V Domingo da Páscoa
A Igreja, desde seu nascedouro, aprendeu dos lábios do Divino Mestre a formular a súplica contida no Pai-Nosso: “Venha a nós o vosso Reino” (Mt 6, 10). São João, no trecho do livro do Apocalipse que a Liturgia apresenta neste domingo, vislumbra a plenitude desse Reino ao declarar que viu “um novo Céu e uma nova terra […], a nova Jerusalém, que descia do Céu” (Ap 21, 1-2), onde haverá um convívio ininterrupto com o Altíssimo, pois será “a morada de Deus entre os homens. Deus vai morar no meio deles” (Ap 21, 3).
Ao longo de sua vida pública, Nosso Senhor anunciou a chegada desse Reino e confirmou suas palavras com inúmeros milagres. O Evangelho deste domingo nos mostra o cuidado e carinho que, ao cabo de três anos, Jesus teve para com seus Apóstolos quando, prestes a começar sua via crucis, indica-lhes o meio pelo qual seu Reino deveria se estabelecer sobre a terra, dando-lhes “um novo mandamento: amai-vos uns aos outros” (Jo, 13, 34a).

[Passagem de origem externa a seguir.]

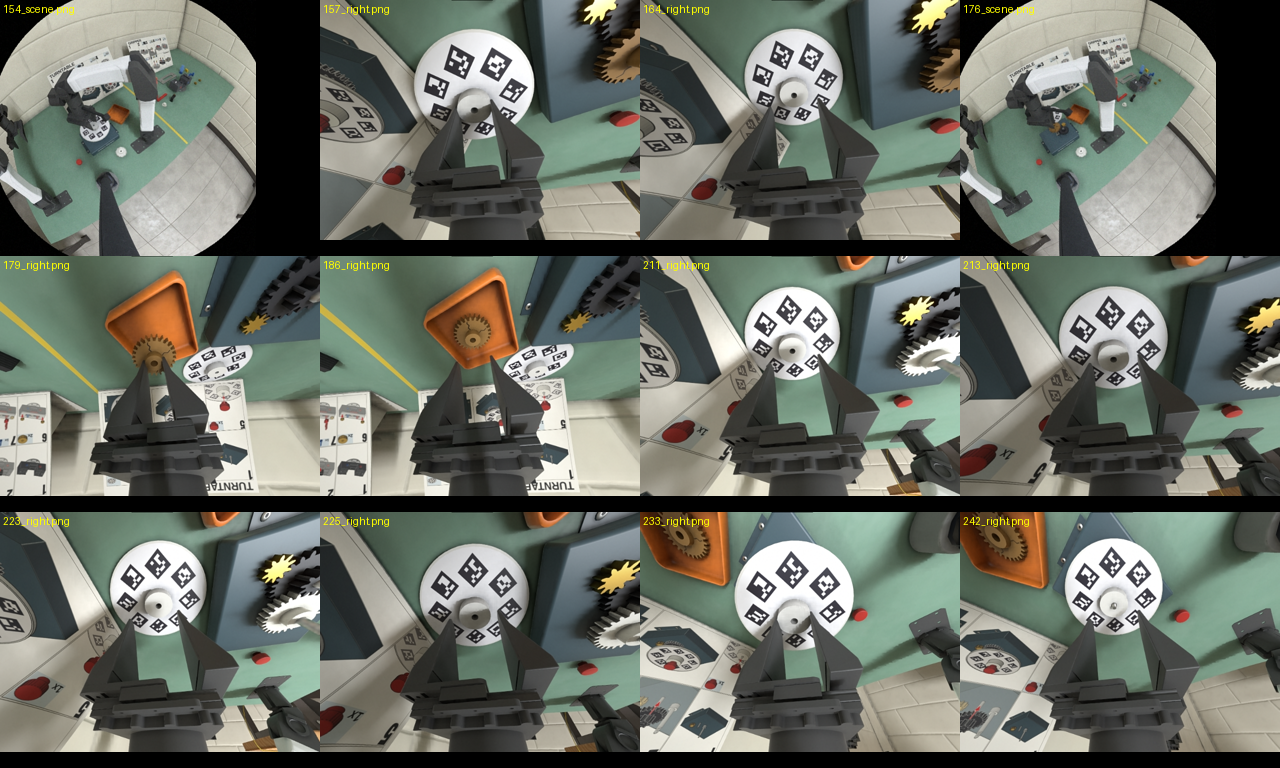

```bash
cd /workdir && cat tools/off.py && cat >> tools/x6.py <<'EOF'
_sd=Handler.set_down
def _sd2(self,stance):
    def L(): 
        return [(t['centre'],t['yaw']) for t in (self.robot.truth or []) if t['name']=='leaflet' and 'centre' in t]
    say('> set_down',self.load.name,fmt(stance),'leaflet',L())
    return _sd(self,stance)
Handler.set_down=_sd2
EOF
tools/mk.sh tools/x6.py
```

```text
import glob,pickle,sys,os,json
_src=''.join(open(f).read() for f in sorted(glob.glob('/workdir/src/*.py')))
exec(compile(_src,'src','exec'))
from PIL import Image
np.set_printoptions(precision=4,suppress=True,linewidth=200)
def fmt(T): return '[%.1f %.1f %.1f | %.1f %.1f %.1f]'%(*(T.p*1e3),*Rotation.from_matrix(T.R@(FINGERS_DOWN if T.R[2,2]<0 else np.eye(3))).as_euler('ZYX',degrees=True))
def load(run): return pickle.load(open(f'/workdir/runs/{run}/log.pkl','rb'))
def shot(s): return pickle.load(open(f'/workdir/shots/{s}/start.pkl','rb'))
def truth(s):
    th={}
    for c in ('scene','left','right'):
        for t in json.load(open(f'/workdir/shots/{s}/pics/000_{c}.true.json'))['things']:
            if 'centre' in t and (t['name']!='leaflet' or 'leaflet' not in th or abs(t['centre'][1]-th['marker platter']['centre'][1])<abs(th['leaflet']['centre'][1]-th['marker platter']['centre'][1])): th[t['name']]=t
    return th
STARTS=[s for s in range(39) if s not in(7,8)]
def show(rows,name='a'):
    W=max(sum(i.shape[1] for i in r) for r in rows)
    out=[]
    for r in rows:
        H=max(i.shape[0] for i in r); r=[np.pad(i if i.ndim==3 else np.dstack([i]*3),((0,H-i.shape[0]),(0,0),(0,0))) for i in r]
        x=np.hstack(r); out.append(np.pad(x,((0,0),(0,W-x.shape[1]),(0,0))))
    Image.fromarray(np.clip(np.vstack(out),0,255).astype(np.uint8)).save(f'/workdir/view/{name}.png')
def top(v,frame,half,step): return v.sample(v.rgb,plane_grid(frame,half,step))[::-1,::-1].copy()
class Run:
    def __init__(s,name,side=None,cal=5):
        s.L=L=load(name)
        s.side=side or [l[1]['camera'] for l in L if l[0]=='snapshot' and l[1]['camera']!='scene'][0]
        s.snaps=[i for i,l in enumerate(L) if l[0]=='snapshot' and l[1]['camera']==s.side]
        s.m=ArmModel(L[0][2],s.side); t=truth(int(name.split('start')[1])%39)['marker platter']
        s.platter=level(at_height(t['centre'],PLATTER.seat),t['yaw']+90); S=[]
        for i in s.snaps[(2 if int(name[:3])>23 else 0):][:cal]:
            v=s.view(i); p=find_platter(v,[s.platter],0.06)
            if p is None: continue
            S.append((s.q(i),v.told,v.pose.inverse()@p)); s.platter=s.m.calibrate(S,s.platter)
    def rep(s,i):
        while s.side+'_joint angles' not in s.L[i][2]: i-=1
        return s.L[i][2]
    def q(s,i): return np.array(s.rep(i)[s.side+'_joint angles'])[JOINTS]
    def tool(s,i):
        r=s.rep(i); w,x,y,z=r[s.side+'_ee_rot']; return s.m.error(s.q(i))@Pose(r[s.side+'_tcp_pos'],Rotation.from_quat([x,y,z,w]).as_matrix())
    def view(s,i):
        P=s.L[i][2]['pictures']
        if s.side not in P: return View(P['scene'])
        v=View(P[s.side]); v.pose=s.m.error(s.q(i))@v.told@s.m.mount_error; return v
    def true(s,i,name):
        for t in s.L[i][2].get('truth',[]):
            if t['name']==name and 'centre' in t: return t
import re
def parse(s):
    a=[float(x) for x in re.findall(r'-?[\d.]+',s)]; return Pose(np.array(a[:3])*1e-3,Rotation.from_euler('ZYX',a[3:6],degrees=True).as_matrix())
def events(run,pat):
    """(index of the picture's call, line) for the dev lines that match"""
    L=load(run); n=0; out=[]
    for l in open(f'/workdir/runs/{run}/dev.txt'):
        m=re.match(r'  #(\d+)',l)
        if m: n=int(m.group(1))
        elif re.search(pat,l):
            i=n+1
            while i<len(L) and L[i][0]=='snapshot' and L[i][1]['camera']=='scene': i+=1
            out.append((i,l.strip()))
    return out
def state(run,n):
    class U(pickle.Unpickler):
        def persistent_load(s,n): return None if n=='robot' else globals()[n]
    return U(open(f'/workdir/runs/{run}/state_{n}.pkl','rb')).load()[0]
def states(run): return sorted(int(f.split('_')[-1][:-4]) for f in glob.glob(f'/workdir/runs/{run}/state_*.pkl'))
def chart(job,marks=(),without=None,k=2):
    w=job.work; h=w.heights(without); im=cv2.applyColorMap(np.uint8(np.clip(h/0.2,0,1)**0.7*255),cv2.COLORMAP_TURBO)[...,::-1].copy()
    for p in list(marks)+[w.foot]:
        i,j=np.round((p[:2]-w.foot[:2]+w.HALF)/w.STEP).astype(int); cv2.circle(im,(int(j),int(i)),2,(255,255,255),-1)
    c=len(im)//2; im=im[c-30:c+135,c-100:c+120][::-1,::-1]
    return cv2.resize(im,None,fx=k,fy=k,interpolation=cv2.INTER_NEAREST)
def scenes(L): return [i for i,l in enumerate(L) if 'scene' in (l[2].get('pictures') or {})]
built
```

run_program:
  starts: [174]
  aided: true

Se bem que a Antiga Lei já ordenasse o amor ao próximo, a novidade desse preceito está no modo de praticá-lo. Enquanto Moisés ensinava a amar o próximo “como a si mesmo” (cf. Lv 19, 18), na nova Lei do amor Jesus indica: “Como Eu vos amei” (Jo 13, 34b). Trata-se, portanto, de amar o próximo da mesma forma que Deus o ama!
São Paulo, na sua Primeira Carta aos Coríntios, descreve de modo muito eloquente o amor cristão: deve ser sobretudo sofredor, pois “tudo desculpa, tudo crê, tudo espera, tudo suporta” (13, 7). E dele nos dá exemplo máximo Nosso Senhor em sua Paixão, ao Se entregar por nós na Cruz. Por isso advertem o Apóstolo das Gentes e São Barnabé na primeira leitura deste domingo: “É preciso que passemos por muitos sofrimentos para entrar no Reino de Deus” (At 14, 22b). Eles se referem aos padecimentos que nascem como fruto da verdadeira caridade, imitando assim o amor de Jesus Cristo.
Ora, para possuir esse amor de Deus plenamente em nós é necessário tomar uma atitude radical: o esvaziamento de si mesmo. O Evangelho do dia nos oferece um pormenor importante a esse respeito: “Depois que Judas saiu do Cenáculo disse Jesus: ‘Agora foi glorificado o Filho do Homem’” (Jo 13, 31).
Comentando esta frase, Santo Agostinho afirma: “Saiu Judas e foi glorificado Jesus; saiu o filho da perdição e foi glorificado o Filho do Homem. […] Tendo saído o imundo, ficaram todos puros e permaneceram com o seu Purificador”.1 Essa “purificação” que se deu no âmbito coletivo dos Apóstolos deve acontecer de forma individual no interior de cada um de nós. Por isso o Bispo de Hipona aconselha: “Vais ficar repleto de bem, esvazia-te do mal. Imagina que Deus te quer encher de mel. Se estás cheio de vinagre, onde pôr o mel? É preciso jogar fora o conteúdo do jarro e limpá-lo, ainda que com esforço, esfregando-o, para servir a outro fim”.2
Esforcemo-nos, pois, em arrancar de nós todo egoísmo, orgulho e raiz de iniquidade, para vivermos com perfeição o preceito do amor e assim fazermos com que o Senhor habite no meio de nós. “Deus é amor; e quem está no amor está em Deus, e Deus nele” (I Jo 4, 16). ◊
Notas
1 SANTO AGOSTINHO. In Ioannis Evangelium. Tractatus LXIII, n.2.
2 SANTO AGOSTINHO. In Epistolam Ioannis ad Parthos. Tractatus IV, n.6.